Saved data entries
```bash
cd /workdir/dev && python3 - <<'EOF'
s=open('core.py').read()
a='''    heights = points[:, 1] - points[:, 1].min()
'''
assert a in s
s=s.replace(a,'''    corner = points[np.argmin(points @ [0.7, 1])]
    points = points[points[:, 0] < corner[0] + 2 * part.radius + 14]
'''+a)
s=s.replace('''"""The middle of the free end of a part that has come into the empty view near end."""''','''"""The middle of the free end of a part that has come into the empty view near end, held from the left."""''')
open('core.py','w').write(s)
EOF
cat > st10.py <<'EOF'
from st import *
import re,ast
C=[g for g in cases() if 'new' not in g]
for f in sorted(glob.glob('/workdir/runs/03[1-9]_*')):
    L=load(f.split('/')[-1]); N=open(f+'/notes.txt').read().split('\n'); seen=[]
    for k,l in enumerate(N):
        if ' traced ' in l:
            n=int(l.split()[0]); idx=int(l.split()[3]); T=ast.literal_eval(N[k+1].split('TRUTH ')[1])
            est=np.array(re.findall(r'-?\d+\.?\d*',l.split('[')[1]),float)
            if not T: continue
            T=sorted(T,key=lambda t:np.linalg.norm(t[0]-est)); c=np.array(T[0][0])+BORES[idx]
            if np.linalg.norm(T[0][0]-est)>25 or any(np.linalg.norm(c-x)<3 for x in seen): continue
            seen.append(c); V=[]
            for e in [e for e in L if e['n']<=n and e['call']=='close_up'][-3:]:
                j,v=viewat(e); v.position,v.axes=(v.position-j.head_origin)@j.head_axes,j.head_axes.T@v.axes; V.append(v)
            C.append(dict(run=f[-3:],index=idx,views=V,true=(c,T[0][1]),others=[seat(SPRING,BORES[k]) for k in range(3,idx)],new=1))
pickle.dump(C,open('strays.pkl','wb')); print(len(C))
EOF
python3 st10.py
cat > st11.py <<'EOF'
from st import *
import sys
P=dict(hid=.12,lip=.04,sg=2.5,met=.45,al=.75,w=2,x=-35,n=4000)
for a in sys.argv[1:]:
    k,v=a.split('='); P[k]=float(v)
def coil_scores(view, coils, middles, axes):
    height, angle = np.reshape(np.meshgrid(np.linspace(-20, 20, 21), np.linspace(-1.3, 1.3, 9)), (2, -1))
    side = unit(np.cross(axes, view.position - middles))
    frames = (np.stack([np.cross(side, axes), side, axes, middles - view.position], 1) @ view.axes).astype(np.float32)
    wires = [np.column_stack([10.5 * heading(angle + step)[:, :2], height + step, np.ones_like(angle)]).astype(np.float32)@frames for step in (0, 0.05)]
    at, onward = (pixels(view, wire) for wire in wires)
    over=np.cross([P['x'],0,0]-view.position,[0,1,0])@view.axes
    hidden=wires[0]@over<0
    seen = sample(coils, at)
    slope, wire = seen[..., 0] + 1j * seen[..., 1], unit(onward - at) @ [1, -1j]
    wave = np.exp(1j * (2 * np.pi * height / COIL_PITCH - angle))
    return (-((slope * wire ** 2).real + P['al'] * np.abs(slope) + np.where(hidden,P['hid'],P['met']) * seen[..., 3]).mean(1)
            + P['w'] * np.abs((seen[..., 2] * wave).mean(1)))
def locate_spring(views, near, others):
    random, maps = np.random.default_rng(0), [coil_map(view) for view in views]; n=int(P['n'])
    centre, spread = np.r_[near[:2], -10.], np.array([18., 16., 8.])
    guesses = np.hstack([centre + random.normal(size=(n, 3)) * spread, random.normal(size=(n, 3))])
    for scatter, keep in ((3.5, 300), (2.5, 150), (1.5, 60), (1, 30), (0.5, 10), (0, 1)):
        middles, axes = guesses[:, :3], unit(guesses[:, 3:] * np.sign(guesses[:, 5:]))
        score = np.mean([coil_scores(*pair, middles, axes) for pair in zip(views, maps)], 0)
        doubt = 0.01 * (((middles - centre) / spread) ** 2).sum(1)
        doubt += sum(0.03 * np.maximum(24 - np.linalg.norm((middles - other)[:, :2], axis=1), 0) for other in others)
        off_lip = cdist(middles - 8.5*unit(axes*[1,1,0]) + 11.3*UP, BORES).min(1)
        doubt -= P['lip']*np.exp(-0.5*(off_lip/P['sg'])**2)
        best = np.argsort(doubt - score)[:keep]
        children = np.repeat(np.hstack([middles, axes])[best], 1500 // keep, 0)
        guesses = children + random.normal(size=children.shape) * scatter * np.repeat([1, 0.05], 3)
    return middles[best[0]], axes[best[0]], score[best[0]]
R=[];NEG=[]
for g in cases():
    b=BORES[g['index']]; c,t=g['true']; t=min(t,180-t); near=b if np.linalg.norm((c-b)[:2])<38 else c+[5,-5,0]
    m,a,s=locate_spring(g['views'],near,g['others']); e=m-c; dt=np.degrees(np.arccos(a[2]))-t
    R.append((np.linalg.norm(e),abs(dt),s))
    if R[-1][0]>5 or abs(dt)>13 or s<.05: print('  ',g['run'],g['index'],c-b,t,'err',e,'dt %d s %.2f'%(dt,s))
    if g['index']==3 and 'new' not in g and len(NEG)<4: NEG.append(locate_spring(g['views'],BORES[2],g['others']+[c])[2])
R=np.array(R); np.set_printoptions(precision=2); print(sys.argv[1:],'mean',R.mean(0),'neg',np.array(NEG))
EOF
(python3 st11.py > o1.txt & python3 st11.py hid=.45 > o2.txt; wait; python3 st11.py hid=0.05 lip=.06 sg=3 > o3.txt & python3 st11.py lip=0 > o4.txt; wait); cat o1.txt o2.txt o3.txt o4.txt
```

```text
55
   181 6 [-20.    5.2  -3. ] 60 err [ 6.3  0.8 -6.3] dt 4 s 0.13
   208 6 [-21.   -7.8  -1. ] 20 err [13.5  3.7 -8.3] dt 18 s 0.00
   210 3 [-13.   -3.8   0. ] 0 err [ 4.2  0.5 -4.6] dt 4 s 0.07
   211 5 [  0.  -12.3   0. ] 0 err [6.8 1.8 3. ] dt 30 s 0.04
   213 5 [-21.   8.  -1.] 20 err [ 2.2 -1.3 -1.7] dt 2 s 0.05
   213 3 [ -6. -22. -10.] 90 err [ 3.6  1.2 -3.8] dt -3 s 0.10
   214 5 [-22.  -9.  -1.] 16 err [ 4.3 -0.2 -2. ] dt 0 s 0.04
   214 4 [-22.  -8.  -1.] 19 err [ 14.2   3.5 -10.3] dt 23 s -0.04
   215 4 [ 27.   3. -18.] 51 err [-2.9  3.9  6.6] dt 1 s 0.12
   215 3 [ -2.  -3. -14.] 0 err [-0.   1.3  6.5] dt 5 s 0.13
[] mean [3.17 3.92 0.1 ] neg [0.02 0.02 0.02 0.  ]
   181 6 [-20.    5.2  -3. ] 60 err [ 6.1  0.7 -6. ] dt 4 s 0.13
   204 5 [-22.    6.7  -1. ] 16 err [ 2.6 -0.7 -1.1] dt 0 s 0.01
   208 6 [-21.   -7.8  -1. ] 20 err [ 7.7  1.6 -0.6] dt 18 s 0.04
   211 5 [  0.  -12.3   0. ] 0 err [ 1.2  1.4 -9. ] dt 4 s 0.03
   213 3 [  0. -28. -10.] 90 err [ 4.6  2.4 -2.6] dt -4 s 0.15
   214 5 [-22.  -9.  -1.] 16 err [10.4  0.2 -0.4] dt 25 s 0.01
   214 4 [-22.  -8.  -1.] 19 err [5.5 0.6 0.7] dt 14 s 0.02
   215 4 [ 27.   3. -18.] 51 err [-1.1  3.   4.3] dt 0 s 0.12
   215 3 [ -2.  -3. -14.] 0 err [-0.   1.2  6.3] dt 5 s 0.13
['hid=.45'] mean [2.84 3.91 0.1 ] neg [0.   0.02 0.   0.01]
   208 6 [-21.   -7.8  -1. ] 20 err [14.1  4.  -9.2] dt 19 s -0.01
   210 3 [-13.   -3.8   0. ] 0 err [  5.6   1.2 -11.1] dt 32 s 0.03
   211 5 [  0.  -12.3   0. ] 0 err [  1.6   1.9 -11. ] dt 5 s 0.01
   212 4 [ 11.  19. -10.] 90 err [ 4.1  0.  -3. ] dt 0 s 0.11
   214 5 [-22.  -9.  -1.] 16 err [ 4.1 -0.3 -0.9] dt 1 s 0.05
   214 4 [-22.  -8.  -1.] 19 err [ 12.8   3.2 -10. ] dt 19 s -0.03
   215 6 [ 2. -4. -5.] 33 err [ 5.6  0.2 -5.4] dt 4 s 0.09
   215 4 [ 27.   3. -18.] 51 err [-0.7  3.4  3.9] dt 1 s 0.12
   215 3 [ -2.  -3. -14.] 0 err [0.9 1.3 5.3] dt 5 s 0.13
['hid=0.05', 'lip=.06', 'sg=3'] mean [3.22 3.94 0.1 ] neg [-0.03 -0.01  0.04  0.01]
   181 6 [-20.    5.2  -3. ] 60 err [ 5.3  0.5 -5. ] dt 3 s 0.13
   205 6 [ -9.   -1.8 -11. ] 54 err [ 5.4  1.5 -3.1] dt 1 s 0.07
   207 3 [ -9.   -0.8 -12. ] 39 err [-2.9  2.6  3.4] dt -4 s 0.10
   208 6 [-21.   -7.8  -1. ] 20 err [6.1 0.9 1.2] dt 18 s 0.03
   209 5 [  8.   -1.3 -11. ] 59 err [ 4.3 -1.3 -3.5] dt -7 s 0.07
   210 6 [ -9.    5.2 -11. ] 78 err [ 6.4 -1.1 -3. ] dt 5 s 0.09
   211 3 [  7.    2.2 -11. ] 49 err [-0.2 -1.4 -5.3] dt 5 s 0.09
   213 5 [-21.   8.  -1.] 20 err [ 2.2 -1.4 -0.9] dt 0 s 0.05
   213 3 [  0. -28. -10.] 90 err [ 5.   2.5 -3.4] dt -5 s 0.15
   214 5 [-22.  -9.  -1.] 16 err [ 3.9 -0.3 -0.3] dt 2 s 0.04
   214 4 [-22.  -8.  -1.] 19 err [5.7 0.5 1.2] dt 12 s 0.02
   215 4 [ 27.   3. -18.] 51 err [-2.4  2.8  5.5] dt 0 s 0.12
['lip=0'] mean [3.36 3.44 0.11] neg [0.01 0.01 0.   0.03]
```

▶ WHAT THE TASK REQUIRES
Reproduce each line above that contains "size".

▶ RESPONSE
    guesses = np.hstack([centre + random.normal(size=(n, 3)) * spread, random.normal(size=(n, 3))])
        guesses = children + random.normal(size=children.shape) * scatter * np.repeat([1, 0.05], 3)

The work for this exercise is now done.